Much has been said about the current state of dance music, that it is dying, not as good as it used to be and has lost its popularity etc etc. What those people forget is that there was a time when the only dance worth listening to was the underground stuff anyway, the type of stuff you heard at clubs IN NYC, while the likes of CC Peniston and Alex Party dominated the charts and crap suburban nightclubs. Fatboy Slim changed all that.
The slightly nerdy looking bassist from 1980s indie-band The Housemartins, (incidentally, singer Paul Heaton went on to enjoy success with The Beautiful South) Norman Cook had already branched out with a few one-off hits under various pseudonyms, including Beats International ('Dub Be Good To Me'), Freakpower ('Turn On, Tune In and Cop Out') and The Mighty Dub Kats ('Magic Carpet Ride'), before finding superstar fame at the back-end of the 1990s. Hits such as 'The Rockefeller Skank', 'Gangsta Trippin', 'Right Here, Right Now' and the somewhat overrated 'Praise You' made Cook the leading superstar DJ, part of the golden generation that included the likes of Paul Oakenfold, Pete Tong and Judge Jules, while the album 'You've Come A Long Way, Baby' is regarded as one of the seminal records of the decade.
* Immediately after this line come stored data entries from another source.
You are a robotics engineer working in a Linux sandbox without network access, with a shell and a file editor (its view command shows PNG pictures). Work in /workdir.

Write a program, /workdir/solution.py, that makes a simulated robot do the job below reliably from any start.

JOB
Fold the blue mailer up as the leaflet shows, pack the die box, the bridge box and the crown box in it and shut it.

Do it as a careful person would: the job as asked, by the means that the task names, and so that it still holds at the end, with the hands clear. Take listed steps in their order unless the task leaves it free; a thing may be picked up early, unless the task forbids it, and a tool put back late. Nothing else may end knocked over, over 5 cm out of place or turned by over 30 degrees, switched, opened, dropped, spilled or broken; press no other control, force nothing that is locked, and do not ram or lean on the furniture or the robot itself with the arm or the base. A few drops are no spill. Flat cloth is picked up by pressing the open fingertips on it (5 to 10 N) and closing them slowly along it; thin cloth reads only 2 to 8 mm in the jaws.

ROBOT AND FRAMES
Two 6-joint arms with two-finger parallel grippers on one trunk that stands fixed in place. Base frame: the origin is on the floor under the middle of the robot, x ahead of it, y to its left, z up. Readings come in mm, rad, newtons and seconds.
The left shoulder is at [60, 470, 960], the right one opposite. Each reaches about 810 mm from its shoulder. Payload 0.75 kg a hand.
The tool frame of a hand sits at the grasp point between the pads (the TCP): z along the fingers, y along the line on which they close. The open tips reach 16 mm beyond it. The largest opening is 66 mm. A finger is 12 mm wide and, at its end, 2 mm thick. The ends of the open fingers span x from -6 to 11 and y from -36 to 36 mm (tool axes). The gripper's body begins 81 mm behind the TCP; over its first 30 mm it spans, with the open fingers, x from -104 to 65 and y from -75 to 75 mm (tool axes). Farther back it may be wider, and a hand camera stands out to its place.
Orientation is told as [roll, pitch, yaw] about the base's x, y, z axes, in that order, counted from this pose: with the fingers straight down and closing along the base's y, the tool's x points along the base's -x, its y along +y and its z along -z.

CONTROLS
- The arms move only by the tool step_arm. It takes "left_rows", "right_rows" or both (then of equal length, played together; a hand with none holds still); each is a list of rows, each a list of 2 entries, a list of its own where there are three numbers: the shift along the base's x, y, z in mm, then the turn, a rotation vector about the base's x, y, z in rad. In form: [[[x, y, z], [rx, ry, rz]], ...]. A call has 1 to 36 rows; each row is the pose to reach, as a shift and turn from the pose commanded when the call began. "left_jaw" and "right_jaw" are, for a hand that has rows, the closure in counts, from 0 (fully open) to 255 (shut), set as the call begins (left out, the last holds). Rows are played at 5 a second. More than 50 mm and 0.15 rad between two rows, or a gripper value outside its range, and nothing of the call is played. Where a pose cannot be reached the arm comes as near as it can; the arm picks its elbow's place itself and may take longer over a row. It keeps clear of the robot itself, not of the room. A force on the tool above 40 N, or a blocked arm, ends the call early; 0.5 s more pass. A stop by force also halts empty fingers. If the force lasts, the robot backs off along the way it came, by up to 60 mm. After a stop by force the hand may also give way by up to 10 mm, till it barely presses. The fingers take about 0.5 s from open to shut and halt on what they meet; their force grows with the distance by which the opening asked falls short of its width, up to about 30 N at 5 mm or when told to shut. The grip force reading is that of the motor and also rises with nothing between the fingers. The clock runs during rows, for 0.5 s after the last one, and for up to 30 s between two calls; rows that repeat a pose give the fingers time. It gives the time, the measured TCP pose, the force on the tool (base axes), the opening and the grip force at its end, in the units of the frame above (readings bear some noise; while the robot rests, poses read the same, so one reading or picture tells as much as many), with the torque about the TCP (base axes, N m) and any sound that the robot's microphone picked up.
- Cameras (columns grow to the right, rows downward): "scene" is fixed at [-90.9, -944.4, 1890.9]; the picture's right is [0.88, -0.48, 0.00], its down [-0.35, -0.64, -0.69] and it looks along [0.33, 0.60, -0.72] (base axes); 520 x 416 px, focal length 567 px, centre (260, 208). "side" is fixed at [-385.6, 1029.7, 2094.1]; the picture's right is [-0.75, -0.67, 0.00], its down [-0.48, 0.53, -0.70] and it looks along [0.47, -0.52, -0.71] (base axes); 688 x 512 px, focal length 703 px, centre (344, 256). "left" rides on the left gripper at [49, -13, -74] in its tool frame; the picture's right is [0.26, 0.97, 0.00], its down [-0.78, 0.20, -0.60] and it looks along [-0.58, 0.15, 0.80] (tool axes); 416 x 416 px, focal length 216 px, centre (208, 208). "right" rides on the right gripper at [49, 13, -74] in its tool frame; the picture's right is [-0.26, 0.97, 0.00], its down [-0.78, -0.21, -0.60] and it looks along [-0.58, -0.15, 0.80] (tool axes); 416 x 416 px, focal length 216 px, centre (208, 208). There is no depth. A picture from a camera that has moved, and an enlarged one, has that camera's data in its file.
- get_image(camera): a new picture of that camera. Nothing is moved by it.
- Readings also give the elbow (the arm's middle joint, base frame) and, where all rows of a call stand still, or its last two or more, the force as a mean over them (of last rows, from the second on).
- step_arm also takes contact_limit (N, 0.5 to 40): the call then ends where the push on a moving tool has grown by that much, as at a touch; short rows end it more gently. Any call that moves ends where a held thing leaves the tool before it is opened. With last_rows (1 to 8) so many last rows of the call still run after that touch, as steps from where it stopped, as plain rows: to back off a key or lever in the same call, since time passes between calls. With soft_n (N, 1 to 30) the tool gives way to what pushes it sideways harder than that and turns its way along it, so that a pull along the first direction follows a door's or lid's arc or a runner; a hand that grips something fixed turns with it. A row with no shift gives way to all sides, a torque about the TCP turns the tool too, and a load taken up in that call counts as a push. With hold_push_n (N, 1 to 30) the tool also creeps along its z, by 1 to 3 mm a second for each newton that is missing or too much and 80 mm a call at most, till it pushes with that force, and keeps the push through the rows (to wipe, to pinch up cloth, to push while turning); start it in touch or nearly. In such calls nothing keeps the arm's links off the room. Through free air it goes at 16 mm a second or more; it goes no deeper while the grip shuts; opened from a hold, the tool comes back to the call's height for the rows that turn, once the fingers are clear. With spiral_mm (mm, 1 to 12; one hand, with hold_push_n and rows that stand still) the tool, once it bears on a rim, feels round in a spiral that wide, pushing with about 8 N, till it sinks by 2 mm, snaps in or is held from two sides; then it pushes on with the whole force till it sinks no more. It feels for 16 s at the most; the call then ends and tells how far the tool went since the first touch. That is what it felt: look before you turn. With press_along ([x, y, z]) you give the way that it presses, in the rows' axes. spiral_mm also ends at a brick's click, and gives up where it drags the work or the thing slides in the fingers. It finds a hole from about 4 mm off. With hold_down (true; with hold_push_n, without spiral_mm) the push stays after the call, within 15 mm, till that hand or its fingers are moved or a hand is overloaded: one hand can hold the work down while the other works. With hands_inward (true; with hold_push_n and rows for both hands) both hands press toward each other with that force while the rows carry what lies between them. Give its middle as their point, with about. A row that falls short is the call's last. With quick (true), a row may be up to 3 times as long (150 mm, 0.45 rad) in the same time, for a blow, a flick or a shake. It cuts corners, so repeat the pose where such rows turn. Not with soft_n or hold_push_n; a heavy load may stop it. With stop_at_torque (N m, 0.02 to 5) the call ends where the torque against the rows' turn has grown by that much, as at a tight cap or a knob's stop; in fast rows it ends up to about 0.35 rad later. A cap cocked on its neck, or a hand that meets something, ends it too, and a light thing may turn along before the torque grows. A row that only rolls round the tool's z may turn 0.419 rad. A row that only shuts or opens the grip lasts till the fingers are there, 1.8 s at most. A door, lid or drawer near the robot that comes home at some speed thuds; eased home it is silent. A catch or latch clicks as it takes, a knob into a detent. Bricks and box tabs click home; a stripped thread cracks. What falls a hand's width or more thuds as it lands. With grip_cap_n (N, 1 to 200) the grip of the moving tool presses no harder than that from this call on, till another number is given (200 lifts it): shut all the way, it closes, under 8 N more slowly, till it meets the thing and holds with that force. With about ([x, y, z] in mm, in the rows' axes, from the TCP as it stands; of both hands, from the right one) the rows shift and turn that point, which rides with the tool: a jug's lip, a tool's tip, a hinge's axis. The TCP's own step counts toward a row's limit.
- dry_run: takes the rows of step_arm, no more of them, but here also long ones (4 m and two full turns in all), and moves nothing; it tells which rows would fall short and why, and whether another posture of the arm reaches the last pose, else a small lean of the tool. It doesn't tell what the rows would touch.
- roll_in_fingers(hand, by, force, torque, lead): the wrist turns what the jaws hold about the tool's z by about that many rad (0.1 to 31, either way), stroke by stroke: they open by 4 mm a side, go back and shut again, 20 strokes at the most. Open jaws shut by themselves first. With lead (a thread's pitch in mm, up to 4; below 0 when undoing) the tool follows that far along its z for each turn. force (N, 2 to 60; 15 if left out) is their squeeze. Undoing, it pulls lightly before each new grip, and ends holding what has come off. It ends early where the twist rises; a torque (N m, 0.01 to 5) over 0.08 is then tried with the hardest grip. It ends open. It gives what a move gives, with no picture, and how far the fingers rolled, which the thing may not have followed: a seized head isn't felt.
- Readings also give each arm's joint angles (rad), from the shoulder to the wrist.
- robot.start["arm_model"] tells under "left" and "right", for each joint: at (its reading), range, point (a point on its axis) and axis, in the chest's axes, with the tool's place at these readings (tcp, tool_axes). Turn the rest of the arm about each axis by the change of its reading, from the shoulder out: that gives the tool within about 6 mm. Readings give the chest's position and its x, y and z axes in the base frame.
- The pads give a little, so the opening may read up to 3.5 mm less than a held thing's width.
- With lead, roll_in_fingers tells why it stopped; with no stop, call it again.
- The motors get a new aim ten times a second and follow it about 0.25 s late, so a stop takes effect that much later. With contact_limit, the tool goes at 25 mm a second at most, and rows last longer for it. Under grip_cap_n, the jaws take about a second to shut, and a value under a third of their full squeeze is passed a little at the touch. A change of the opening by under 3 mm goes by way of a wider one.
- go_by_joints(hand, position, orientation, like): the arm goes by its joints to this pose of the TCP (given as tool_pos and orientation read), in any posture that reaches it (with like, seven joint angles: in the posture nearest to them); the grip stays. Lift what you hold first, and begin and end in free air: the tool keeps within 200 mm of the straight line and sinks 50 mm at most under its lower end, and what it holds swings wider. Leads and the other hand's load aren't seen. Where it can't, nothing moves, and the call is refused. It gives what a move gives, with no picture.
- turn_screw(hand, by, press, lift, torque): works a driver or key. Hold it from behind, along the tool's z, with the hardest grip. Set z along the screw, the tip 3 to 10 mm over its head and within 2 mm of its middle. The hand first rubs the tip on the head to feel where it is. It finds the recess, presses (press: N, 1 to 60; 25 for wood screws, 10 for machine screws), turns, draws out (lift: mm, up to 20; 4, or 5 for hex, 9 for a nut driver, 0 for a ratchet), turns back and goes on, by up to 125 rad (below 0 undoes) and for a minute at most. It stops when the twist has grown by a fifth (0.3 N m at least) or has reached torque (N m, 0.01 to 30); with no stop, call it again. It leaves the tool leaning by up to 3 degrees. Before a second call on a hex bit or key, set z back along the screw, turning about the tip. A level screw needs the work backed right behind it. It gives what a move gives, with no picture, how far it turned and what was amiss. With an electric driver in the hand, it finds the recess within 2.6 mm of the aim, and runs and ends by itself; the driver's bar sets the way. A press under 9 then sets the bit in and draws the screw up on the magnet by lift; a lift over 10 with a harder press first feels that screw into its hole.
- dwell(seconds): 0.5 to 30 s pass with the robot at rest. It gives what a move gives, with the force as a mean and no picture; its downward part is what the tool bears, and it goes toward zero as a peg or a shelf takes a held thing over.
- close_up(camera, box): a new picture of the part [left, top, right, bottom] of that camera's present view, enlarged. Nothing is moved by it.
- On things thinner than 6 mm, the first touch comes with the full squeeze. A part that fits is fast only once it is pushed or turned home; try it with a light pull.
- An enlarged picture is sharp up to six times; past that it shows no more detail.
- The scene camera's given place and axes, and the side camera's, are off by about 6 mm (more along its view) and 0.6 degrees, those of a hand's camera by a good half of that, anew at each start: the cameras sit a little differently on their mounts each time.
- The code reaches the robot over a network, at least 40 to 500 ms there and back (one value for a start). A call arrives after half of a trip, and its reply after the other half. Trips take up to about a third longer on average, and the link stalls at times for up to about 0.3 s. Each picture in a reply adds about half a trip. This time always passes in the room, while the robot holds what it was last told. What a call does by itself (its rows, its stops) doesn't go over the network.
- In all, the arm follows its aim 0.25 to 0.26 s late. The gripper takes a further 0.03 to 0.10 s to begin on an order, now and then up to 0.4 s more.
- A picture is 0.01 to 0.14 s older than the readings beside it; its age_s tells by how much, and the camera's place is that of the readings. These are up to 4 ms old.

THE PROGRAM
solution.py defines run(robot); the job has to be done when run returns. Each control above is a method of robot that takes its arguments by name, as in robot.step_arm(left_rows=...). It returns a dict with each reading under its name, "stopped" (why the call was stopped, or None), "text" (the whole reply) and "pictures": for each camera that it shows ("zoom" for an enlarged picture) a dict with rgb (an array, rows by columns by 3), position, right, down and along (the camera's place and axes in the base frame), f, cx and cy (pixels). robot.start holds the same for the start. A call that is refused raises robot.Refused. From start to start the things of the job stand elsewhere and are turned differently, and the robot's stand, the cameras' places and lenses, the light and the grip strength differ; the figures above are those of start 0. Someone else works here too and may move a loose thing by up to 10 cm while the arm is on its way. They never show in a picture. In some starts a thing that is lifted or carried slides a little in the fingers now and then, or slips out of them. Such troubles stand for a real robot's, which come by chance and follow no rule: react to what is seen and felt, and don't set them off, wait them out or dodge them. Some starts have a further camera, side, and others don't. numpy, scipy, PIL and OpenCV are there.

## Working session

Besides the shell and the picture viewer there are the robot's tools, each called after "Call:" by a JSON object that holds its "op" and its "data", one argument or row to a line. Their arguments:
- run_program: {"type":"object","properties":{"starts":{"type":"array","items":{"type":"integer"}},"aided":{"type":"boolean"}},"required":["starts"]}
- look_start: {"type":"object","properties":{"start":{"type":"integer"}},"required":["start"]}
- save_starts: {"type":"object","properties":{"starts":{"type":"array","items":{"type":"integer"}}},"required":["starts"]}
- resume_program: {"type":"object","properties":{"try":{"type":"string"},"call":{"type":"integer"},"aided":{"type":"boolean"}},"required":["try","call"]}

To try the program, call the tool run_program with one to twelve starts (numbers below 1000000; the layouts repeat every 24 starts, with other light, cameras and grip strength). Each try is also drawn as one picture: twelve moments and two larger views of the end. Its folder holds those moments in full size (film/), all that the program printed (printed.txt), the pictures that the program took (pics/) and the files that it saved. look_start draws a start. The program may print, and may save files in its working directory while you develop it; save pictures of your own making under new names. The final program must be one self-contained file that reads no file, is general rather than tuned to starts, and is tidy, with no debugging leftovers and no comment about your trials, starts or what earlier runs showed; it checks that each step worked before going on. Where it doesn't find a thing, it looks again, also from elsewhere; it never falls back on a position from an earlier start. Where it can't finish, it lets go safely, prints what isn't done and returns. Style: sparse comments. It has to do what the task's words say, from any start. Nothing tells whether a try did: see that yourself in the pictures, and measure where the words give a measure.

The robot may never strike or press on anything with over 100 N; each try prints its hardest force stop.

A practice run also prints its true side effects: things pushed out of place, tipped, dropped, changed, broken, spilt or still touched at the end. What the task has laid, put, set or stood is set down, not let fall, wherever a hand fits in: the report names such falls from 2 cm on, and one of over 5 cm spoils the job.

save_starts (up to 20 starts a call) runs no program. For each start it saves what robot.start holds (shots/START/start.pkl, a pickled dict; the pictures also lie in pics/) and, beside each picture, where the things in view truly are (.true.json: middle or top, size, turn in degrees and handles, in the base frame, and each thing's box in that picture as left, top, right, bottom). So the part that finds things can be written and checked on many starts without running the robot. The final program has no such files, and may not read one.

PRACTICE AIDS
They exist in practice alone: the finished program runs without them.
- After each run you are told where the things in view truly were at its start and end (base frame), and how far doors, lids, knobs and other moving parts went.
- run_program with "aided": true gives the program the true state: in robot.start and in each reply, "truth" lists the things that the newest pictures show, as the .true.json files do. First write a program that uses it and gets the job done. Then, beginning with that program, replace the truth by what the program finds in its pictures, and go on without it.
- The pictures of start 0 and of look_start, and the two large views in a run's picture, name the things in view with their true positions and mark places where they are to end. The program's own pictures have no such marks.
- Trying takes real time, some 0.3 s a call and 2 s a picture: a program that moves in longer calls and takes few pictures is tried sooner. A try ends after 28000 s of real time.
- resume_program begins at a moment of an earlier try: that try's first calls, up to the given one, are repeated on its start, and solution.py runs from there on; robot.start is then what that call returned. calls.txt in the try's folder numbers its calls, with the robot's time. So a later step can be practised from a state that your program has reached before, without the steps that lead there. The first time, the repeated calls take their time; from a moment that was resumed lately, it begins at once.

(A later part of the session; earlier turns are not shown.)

There followed the celebrity marriage to Radio 1 DJ Zoe Ball (they met while larging it in Ibiza, predictably) and equally inevitable problems, the massive open-air events (including the legendary Brighton Beach Party) and a series of successful remixes (The Mock Mock Turtles' 'Can You Dig It?' and Groove Armada's 'I See You Baby', the latter of which is included here, alongside Cornershop's 'Brimful Of Asha').
Follow-up album 'Halfway Between The Gutter & the Stars' was less well received, though 'Bird Of Pray', 'Demons' (with the abominable Macy Gray) and 'Weapon Of Choice' (whose video featured actor Christopher Walken) all enjoyed some success. However, the recent change in chart preferences (Cook's hiatus combined with the lack of anything comparable and the emergence of The Libertines, Franz Ferdinand et al) meant that 'Palookaville', Cook's most recent record, bombed somewhat, with 'Slash Dot Dash' the only vaguely memorable track. The rot had clearly set in.
Though all of the big hits are here, the tracklisting does perhaps ignore some of his best work, with a little too much of the recent stuff included (a little bit of cynical label marketing for the last record?) at the expense of corkers such as 'The Weekend Starts Here', 'Build It Up, Tear It Down' and 'Ya Mama', whose inclusion would have made this a definite five-star record.
'Why Try Harder' could prove to be either a bookmark at this stage of Cook's career, the point where he takes stock and decides where to go from here (back to his indie roots perhaps?) or the moment where he decides he's had a good run and should just settle down and enjoy his millions, with the odd bit of production work and occasional party here and there. Whatever he decides, these tracks will prove a fitting legacy.